Previous Post Next Post

6 Comments

  • Reply Anna 21 de julho de 2015 at 1:29 AM

    Ai amiga, não consegui gostar de Reality Bites? É totalmente o tipo de filme que eu gosto (anos 90, Winona Rider, Ethan Hawke, gente perdida na vida!!!), mas não colou pra mim. Achei que eles desperdiçaram um enredo super legal com o romance dos dois, e no fim parecia uma comédia romântica meio twisted, SEI LÁ. Não curti. Odeio não curtir as coisas que eu deveria gostar, hahaha.

    Em compensação, Breakfast Club é um dos meus filmes favoritos <3 Não é meu John Hughes preferido, mas acho o melhor dele, disparado. O roteiro desse filme, meu Deus, que coisa maravilhosa. E eu acho incrível a forma como ela nunca subestima os personagens, nunca trata as questões deles como "coisa de adolescente vai passar", nunca é condescendente e nem caricato, e é tudo tão honesto, e os atores são tão incríveis e aaaaaaaaahhhh preciso reassistir. Feels.

    The Duff: preciso! Mas quero ler o livro primeiro. A maioria das resenhas que li foi meio decepcionante, hahaha, mas sabe aquele livro que você se sente atraída e precisa ler no matter what? Então.

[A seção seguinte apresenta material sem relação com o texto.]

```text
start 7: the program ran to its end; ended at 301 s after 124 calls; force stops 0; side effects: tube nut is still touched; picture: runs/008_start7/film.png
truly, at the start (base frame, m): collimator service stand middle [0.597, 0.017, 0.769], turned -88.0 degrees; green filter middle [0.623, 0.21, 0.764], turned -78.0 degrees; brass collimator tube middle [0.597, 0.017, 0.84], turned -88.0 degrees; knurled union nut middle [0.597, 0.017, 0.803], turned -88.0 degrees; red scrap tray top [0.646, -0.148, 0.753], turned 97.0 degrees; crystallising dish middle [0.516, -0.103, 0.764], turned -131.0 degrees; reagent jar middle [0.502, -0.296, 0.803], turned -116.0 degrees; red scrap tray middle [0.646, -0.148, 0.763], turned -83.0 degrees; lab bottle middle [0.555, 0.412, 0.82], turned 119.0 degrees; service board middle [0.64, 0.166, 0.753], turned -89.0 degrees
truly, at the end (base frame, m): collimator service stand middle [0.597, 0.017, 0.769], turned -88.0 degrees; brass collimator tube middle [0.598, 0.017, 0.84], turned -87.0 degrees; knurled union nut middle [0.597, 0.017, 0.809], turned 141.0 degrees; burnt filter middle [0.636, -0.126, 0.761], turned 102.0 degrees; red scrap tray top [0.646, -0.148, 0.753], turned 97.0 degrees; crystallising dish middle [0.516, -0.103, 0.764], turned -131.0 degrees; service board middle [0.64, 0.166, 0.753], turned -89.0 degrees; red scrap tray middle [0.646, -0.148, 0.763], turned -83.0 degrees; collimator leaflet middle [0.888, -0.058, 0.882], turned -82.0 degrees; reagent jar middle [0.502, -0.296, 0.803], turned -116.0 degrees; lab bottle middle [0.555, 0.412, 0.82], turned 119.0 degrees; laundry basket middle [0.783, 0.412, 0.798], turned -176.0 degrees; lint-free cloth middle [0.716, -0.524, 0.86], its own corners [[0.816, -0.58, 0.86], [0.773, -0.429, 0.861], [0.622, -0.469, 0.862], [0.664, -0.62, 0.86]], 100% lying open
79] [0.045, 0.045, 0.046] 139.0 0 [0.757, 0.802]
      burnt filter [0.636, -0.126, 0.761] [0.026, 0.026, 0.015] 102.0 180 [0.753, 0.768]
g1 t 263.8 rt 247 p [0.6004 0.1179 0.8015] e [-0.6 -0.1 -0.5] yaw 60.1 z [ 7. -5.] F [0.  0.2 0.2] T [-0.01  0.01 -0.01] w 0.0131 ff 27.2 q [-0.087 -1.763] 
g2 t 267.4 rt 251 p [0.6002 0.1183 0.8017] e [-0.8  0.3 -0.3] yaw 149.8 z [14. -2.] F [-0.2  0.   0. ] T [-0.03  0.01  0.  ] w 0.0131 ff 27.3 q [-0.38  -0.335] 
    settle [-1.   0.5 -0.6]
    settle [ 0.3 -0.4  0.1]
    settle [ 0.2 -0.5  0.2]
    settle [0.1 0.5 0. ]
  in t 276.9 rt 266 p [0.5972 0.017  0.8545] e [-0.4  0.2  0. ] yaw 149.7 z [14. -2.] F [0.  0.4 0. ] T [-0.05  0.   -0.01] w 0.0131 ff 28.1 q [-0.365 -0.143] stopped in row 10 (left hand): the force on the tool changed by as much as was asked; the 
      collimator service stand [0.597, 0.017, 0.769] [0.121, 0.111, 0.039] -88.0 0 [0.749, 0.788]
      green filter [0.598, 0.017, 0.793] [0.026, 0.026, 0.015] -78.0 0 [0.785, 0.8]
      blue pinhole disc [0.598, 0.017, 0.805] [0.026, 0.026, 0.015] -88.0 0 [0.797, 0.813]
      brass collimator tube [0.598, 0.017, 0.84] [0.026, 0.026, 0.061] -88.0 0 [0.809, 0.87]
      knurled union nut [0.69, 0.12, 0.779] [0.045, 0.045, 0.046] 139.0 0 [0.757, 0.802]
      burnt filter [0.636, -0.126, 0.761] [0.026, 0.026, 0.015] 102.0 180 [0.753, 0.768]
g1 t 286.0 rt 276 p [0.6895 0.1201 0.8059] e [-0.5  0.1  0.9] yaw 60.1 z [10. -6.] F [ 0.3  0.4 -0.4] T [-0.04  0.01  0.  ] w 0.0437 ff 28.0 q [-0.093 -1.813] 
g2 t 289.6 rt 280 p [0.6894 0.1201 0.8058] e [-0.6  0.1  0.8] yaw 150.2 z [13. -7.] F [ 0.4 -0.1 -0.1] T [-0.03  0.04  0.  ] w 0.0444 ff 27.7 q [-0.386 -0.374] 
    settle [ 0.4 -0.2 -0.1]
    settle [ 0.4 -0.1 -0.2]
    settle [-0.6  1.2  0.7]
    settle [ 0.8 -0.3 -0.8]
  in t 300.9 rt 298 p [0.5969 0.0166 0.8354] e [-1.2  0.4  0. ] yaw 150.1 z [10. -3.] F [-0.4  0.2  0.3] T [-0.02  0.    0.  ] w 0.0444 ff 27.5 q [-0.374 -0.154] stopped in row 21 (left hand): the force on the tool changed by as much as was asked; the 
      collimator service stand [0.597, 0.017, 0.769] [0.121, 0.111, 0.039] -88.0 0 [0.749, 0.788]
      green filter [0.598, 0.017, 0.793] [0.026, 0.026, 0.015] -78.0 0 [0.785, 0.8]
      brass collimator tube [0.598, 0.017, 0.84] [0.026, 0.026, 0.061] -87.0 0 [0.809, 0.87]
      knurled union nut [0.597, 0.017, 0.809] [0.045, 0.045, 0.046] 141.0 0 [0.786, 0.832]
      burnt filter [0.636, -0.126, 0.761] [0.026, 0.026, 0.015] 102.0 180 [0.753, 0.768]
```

    De resto eu vi O Abutre, que eu achei sensacional e me deixou muito pensativa, e me sentindo muito, muito mal. E o Jake, né? MEDONHO, mas tá incrível no papel. Ainda não acredito que foi esnobado pelo Oscar. :(

    beijos <3 <3 <3

  • Reply Manu 21 de julho de 2015 at 6:43 PM

    Faz tanto tempo que eu não assisto (nem tenho paciência, heh) um filme legal, e esse post me deixou super animada pra voltar a ver. Já to anotando na listinha! The Breakfast Club é um filme que eu tenho guardado no coração, e com certeza fugirei de We’ll Never Have Paris (que sem ler esse post eu super apostaria nele sem pensar, não há nada que eu odeie mais do que me empolgar com um filme e perder horinhas vendo uma história nadavê zzzzzzzzzzzzzzz)
    Apareça com os filmes de julho tbm, menina!
    ;****

  • Reply Mila 23 de julho de 2015 at 12:02 AM

    Tô querendo ver esse Reality Bites faz tempo, por motivos de Ethan Hawke, mas não sei o que me impede de assistir. rs
    Clube dos Cinco era um clássico pra todo mundo, menos pra mim. Eu nem sabia da existência dele até um tempo atrás e, quando soube, não me despertou curiosidade nenhuma. Mas um dia, de bobeira no Netflix,resolvi ver e não me arrependi. Achei bem legal, mas não virou um clássico pra mim, não.
    Os outros eu nunca ouvi falar, mas me interessei por esse The Duff.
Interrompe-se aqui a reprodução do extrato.